7.9.08




I’ve been scanning some old poetry book covers for my revamped web site. My very first book was a pocket-sized publication printed in clandestine, at night, on offcuts in a big offset printery in Melbourne where a budding-publisher friend of mine worked during the day. It was called Sureblock, a word that had come to me in a dream. The cover image was a detail from a picture by Maurits Escher. The little book was 12cm x 16cm. On the title page - a nicely anarchic instruction to ignore copyright and the first page carried a dedication to two outlaw cowgirls and a quote from Antonin Artaud that I often find myself agreeing with to this day, thirty six years later.








2 comments:

Louise said...

i often wonder what artaud would have done with the world wide web as it seems that 'it' rather than film would satisfy his idea of a perfect form for art. i have a newspaper clipping of him from 'joan of arc' one of the handful of films in which he acted.
he looked magnificent, all darkness and brood.

i think he was a gifted innovator, hindered of course by madness, but looking at the way he saw forward but couldn't get there himself, perhaps he wasn't crazy, just too early and too burdened...i guess you would have read sontag on him.

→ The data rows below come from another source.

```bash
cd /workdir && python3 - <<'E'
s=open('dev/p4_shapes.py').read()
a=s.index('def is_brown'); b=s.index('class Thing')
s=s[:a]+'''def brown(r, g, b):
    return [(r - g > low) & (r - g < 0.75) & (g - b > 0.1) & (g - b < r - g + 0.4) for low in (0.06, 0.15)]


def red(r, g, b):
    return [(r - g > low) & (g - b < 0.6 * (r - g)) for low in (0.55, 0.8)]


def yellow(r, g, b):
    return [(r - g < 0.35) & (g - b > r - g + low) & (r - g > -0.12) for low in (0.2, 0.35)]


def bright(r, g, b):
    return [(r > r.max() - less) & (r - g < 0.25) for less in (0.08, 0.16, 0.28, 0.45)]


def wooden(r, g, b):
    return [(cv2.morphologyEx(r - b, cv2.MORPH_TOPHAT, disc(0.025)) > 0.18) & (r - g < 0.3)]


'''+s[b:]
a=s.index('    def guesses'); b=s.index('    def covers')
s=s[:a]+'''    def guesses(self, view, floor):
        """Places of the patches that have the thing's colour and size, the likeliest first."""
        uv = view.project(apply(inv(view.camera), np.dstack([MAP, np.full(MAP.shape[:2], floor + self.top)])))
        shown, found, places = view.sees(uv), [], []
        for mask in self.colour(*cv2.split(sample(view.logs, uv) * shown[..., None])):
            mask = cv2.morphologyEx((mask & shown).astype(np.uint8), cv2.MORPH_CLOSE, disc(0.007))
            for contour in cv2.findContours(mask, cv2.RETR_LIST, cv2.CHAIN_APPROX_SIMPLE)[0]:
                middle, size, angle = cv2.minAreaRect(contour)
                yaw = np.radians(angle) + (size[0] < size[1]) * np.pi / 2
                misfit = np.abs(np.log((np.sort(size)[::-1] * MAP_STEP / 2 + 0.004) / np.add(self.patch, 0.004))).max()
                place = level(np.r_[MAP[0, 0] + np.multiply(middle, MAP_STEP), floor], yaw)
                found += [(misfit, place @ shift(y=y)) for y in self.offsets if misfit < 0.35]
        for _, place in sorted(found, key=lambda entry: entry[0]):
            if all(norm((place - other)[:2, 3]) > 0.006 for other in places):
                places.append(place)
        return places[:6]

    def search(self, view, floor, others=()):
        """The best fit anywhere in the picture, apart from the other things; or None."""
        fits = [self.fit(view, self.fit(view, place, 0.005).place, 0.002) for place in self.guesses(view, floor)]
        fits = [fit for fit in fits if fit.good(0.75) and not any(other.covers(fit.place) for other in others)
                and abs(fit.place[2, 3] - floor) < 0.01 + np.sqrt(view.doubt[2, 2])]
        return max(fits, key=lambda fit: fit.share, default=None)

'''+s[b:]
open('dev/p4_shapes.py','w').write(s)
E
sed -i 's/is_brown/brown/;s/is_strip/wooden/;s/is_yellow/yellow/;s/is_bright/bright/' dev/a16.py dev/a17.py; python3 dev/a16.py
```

ps good luck with yr new book and cool cover on sureblock

pb said...

Dear Louise, hi,

Yes - I read Susan Sontag's essay in the 80s - a decade after she wrote it - I remember her gist being that Antonin Artaud isn't obscure or irrelevant providing you only attend to his ideas - if you read his work, you're a goner.

And that his posthumous status as a modern classic has rendered his work ineffective.

I read Artaud when I was young and interested in everything provocative and a little crazy. (see what happens when growing up on a Queensland army bases!)